October 29 - December 12, 2015

Ian Breakwell at Independent Régence 2015. Photo: Isabelle Arthuis

Ian Breakwell at Independent Régence 2015. Photo: Isabelle Arthuis

Ian Breakwell at Independent Régence 2015. Photo: Isabelle Arthuis

Ian Breakwell at Independent Régence 2015. Photo: Isabelle Arthuis

Ian Breakwell at Independent Régence 2015. Photo: Isabelle Arthuis

Ian Breakwell at Independent Régence 2015. Photo: Isabelle Arthuis

Ian Breakwell at Independent Régence 2015. Photo: Isabelle Arthuis

Ian Breakwell at Independent Régence 2015. Photo: Isabelle Arthuis

Ian Breakwell at Independent Régence 2015. Photo: Isabelle Arthuis

Ian Breakwell at Independent Régence 2015. Photo: Isabelle Arthuis

Ian Breakwell at Independent Régence 2015. Photo: Isabelle Arthuis

Ian Breakwell at Independent Régence 2015. Photo: Isabelle Arthuis

Press Release

Ian Breakwell
at Independent Régence

Rue de la Régence 67 1000
Brussels, Belgium
Winter 2015

One by One : Year by Year : A Concise History
Breakwell was a great polymath artist with a roll-call of heart-and-soul-mates that included James Joyce and Robert Walser, Schubert and Thelonius Monk, Goya and Magritte, Ingmar Bergman and Buster Keaton, and who, in the words of Felicity Sparrow, was ‘the champion of the underdog. The unseen, the unloved. And the unlovely.’ 

He was and is a unique and hugely influential figure, one of the greatest exponents of the visual language of word and text. Surrealism, Letterism, Fluxus, Happenings, Systems, chance and order are all part of his make-up. Out of these and his working class Midlands background Breakwell fashioned a brilliant and utterly singular oeuvre. He was a diarist, draughtsman, painter, collagist, film and video maker, performer, broadcaster and writer with a talent for bringing together disparate media and people. There is certainly a dark side to his work which frequently verges on the repellent but its essential humanity and surreal humour always triumphs. His texts and images weave together the slight with the profound, digging nuggets of gold out of the mud of the everyday. ‘Reassuringly familiar starting points, i.e. clichés, are the deliberately chosen basis of most of my artwork, whether writings, drawings, paintings, films or videotapes. Then the way is clear to test and turn that familiarity into unexpected forms which hopefully disturb complacency.’ 

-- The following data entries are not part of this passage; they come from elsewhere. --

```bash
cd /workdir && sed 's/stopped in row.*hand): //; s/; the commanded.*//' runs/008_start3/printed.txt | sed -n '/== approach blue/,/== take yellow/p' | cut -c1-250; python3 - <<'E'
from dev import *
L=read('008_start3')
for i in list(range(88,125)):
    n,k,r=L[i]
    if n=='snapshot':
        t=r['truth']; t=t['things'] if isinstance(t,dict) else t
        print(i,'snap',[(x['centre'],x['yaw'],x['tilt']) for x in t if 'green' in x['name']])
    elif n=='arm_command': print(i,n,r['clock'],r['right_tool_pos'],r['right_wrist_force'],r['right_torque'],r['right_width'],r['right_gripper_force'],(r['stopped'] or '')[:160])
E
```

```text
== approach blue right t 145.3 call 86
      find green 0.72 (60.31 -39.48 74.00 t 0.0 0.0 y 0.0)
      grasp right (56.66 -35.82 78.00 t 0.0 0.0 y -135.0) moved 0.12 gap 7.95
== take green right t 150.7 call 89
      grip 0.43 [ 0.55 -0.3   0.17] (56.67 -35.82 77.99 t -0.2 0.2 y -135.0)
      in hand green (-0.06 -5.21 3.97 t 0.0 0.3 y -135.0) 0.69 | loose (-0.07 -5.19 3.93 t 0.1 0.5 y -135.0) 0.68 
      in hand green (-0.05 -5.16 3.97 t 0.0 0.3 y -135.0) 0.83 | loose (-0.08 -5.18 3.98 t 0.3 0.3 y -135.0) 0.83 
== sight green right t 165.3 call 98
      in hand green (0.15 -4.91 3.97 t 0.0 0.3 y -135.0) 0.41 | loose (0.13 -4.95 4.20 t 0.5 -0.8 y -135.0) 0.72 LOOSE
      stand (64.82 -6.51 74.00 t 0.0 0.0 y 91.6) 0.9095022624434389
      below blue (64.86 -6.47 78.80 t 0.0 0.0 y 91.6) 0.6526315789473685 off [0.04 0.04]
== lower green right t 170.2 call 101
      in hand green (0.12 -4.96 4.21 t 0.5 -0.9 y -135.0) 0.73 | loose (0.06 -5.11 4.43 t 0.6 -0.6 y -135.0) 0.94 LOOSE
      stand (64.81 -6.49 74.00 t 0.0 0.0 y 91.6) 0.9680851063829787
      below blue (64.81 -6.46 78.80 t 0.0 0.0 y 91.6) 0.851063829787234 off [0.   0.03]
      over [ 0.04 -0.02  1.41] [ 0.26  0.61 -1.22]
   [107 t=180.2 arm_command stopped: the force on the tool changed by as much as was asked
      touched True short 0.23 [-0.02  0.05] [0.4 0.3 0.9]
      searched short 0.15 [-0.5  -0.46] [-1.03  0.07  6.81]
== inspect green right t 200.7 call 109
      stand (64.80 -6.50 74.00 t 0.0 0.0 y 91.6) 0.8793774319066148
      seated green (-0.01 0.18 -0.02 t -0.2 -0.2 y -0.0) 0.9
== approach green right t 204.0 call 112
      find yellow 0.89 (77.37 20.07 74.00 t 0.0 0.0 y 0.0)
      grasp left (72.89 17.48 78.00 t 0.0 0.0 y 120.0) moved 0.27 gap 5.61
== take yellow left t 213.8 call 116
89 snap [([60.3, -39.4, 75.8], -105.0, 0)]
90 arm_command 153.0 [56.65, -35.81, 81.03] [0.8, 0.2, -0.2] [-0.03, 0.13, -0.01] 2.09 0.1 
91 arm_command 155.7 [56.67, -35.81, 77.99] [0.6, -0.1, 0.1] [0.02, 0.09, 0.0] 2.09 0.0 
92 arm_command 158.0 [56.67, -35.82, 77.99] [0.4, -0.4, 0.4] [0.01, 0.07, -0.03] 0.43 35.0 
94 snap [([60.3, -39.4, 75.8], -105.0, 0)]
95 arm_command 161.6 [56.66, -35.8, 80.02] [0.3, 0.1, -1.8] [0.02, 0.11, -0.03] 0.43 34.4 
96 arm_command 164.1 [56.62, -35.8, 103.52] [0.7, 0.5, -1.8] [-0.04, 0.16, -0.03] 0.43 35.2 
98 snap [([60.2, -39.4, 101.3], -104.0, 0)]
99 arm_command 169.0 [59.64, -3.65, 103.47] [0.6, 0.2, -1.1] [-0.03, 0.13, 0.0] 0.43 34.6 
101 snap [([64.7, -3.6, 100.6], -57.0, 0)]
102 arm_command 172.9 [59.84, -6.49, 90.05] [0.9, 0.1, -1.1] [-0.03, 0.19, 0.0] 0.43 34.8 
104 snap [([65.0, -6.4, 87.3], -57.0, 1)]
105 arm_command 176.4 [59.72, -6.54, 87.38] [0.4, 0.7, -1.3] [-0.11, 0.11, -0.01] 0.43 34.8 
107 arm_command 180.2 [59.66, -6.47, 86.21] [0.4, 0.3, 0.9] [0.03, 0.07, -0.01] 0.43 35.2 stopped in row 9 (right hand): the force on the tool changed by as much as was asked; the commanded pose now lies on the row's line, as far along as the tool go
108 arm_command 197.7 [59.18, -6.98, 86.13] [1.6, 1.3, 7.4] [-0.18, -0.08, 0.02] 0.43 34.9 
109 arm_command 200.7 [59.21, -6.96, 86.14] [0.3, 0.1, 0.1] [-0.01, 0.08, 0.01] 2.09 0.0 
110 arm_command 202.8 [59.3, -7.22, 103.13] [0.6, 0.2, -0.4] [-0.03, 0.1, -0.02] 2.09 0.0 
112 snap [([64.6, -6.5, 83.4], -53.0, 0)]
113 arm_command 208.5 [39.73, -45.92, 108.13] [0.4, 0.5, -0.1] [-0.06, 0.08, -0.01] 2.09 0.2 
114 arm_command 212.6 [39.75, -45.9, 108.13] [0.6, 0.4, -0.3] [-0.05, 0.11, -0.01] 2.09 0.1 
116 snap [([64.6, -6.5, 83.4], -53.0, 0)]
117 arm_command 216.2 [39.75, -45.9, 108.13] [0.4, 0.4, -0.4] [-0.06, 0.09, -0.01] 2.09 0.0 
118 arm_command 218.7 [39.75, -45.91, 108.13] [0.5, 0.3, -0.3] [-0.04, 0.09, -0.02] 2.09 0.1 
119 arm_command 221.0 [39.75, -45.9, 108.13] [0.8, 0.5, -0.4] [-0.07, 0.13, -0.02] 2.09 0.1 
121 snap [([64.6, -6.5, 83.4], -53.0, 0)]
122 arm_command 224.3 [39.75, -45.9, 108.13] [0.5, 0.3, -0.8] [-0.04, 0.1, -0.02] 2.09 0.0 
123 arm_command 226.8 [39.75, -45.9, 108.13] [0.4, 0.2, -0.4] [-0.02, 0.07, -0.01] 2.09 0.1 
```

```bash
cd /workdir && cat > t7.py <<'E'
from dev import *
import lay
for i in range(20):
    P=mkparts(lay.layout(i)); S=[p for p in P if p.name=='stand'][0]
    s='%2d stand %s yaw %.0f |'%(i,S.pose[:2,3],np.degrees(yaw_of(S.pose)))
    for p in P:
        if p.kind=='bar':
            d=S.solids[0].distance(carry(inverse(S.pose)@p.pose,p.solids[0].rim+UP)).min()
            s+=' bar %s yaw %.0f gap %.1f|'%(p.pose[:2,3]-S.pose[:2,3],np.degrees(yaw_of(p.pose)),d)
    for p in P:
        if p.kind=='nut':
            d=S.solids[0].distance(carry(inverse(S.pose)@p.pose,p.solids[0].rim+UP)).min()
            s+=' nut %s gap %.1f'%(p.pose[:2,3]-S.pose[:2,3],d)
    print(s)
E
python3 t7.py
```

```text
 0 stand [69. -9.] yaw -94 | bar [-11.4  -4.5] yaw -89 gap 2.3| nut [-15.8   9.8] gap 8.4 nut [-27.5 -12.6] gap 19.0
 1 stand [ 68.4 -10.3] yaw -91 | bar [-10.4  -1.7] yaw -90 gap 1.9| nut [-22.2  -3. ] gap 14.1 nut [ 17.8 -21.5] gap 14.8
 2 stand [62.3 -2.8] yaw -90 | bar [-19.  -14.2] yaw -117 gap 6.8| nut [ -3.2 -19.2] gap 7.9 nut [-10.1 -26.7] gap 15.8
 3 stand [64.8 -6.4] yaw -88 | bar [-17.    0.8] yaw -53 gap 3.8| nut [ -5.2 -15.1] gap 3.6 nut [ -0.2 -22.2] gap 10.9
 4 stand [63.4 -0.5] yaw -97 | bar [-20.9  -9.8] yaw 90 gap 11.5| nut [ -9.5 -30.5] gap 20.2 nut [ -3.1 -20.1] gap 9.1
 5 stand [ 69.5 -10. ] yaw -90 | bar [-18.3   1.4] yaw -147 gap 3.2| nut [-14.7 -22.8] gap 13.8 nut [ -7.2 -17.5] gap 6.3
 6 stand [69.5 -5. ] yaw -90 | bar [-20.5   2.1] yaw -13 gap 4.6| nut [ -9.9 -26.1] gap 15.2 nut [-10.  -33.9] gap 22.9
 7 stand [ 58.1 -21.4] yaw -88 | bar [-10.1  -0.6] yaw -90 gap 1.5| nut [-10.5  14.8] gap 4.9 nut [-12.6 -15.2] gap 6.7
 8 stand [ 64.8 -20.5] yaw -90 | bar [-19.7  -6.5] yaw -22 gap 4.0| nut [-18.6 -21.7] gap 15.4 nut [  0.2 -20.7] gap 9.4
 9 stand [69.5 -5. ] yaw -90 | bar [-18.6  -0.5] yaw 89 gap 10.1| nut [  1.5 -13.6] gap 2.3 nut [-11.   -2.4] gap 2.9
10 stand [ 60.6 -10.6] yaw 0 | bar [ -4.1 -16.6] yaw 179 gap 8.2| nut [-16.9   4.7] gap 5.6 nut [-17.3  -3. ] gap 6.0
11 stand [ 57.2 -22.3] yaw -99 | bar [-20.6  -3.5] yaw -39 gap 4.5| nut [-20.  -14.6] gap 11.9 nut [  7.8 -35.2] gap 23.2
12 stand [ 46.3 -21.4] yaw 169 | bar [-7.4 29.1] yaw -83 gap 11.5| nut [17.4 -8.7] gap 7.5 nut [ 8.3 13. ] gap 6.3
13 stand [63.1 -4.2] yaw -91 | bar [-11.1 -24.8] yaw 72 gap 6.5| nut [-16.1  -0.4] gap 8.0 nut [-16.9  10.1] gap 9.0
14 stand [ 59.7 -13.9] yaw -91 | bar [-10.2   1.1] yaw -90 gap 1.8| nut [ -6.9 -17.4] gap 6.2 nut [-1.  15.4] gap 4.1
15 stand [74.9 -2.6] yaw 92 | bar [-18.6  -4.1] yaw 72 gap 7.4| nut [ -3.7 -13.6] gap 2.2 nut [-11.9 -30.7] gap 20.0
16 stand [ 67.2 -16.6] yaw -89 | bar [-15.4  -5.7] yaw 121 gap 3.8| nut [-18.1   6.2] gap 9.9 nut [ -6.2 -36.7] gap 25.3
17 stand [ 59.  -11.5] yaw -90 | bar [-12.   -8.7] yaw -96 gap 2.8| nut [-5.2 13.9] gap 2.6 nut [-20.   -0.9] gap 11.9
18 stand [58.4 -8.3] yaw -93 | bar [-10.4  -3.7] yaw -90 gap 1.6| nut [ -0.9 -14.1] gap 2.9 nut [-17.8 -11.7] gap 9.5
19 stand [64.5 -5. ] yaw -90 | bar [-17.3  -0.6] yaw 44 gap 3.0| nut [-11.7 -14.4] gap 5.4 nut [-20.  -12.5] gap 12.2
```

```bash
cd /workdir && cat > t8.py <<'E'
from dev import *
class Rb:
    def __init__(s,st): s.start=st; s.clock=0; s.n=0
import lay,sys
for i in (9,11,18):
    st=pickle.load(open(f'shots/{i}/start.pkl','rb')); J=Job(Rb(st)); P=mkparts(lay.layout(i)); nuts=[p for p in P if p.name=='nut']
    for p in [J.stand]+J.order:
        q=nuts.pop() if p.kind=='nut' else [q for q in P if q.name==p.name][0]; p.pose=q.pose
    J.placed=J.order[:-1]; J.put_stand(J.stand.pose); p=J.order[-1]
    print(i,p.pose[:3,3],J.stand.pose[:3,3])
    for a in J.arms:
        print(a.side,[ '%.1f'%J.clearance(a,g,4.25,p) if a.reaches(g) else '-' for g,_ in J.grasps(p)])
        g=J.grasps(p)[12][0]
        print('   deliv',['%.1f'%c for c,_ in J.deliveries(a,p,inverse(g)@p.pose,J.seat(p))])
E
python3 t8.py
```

Breakwell died exactly ten years ago, aged 62. This exhibition commemorates the anniversary with an exhibition of one work for every year of his professional career, a selection of 40 pieces that mark the years 1965 to 2005 and are laid out chronologically in an expanded diary form that is characteristic of so much of his work. Each work, while fascinating in itself, offers a tantalising doorway into an oeuvre loaded with riches. An exceptional artist in any medium he handled, it is Breakwell’s mastery of the word, written, spoken and depicted, the word as a visual stimulus, a partner in image-making that sets him apart. On the occasions when no words appear in the work, for example in the sublime and deeply moving video installation, The Other Side (Tate Collection), there is still a story to be told; or remembered; or imagined..  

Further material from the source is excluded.